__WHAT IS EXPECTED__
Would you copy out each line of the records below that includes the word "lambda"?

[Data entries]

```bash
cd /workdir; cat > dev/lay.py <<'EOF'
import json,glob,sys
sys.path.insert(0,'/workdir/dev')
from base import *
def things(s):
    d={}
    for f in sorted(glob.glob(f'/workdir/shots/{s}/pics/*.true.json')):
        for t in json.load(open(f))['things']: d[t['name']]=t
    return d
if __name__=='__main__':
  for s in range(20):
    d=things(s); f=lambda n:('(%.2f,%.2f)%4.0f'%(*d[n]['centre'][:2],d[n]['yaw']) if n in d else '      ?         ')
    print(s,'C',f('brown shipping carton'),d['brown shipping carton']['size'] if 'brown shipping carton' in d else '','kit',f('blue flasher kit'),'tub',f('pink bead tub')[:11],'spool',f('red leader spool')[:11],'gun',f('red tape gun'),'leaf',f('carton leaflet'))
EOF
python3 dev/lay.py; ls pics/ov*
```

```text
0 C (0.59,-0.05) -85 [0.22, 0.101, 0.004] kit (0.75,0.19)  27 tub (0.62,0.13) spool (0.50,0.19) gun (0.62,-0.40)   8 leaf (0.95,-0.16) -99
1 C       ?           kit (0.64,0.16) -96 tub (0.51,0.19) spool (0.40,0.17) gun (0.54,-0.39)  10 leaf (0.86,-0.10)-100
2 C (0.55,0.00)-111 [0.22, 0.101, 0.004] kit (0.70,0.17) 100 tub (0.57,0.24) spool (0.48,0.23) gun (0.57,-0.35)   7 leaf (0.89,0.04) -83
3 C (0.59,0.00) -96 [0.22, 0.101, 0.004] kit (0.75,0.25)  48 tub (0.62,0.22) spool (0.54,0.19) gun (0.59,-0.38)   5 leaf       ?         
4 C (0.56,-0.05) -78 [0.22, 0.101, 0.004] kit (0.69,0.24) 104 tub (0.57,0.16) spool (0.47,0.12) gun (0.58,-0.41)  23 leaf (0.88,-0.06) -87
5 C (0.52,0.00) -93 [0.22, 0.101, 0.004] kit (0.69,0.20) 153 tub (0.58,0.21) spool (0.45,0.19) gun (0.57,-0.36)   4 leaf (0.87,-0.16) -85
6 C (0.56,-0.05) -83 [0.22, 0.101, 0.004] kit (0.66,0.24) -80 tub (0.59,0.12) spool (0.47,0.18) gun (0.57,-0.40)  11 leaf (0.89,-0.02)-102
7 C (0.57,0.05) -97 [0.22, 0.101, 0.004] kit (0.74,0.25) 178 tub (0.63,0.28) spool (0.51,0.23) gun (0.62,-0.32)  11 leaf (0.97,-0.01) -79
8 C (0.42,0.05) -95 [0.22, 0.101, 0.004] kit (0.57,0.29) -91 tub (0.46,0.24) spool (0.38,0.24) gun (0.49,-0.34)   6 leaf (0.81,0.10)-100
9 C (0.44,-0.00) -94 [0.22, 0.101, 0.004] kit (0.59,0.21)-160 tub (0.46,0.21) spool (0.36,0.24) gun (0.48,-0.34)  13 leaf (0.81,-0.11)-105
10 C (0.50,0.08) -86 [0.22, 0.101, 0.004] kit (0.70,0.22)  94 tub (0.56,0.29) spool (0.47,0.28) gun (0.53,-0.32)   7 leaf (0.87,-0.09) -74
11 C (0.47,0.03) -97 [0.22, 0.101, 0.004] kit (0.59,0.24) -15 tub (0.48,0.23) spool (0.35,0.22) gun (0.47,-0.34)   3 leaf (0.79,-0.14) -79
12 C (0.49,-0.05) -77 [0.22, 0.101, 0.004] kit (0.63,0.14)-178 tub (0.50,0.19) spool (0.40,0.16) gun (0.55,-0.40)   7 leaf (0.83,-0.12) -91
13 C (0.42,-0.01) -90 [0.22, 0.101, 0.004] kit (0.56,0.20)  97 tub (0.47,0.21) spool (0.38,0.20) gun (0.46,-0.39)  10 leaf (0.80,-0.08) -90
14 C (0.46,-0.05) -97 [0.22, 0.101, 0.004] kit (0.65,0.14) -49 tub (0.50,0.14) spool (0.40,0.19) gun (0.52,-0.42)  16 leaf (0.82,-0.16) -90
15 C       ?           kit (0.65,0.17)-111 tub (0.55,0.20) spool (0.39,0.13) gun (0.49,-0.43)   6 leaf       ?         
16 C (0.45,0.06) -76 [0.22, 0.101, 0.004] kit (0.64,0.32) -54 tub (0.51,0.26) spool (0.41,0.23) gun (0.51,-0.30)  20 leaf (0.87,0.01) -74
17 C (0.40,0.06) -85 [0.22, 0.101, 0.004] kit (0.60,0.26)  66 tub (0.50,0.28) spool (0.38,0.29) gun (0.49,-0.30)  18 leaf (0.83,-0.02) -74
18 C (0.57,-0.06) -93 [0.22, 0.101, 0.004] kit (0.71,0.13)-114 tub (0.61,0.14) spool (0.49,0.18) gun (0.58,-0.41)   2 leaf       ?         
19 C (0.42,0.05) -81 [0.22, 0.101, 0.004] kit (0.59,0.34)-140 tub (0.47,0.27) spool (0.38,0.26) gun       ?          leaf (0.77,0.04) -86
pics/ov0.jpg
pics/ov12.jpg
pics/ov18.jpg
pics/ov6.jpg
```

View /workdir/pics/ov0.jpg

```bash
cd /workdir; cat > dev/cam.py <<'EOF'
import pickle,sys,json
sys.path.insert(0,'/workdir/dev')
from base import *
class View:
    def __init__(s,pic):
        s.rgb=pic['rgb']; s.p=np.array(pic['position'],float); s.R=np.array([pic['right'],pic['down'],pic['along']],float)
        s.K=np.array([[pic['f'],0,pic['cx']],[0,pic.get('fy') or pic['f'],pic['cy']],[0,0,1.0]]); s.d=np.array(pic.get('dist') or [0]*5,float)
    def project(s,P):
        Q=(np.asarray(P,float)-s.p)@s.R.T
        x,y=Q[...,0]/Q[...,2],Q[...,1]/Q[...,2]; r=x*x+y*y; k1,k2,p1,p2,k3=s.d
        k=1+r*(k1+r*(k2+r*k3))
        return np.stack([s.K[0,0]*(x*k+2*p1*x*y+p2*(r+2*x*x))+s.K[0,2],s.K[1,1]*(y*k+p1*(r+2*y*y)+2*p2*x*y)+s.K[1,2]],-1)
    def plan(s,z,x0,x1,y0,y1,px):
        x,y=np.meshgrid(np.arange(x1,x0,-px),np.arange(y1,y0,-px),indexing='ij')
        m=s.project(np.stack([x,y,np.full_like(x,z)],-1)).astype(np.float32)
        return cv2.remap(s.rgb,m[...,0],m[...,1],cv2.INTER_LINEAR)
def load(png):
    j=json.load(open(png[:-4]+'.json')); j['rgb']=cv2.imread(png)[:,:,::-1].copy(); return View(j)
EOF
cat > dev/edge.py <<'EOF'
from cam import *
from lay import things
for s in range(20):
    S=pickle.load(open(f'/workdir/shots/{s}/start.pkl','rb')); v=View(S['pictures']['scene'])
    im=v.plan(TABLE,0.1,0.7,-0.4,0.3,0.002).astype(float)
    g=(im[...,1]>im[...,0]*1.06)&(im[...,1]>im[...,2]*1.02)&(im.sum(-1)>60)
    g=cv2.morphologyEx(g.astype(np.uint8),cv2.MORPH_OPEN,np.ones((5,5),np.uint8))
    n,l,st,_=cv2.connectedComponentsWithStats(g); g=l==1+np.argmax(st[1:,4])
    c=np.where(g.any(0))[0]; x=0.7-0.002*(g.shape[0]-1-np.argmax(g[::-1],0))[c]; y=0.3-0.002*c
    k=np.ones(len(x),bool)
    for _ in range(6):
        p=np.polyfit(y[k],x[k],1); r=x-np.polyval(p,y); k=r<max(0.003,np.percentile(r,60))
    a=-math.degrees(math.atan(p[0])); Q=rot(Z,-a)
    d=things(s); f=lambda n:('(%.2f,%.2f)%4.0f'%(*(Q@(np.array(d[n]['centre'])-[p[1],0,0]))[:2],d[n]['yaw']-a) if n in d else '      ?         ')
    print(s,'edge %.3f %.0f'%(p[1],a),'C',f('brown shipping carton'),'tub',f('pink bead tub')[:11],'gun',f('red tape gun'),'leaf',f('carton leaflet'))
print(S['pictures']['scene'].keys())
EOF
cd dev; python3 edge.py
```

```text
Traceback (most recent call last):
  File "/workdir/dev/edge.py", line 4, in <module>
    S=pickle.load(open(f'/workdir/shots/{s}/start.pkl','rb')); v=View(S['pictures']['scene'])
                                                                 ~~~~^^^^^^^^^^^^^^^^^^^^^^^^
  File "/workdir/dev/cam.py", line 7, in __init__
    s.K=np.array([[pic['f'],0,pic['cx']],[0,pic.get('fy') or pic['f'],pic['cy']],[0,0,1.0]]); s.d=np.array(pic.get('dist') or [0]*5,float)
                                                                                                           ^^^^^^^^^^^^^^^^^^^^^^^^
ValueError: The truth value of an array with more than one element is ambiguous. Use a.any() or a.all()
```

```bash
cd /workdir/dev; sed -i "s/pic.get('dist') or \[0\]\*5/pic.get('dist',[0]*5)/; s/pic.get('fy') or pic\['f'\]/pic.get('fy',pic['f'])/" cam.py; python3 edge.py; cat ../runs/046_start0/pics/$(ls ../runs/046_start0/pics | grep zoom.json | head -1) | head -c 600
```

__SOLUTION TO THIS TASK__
    d=things(s); f=lambda n:('(%.2f,%.2f)%4.0f'%(*d[n]['centre'][:2],d[n]['yaw']) if n in d else '      ?         ')
    d=things(s); f=lambda n:('(%.2f,%.2f)%4.0f'%(*(Q@(np.array(d[n]['centre'])-[p[1],0,0]))[:2],d[n]['yaw']-a) if n in d else '      ?         ')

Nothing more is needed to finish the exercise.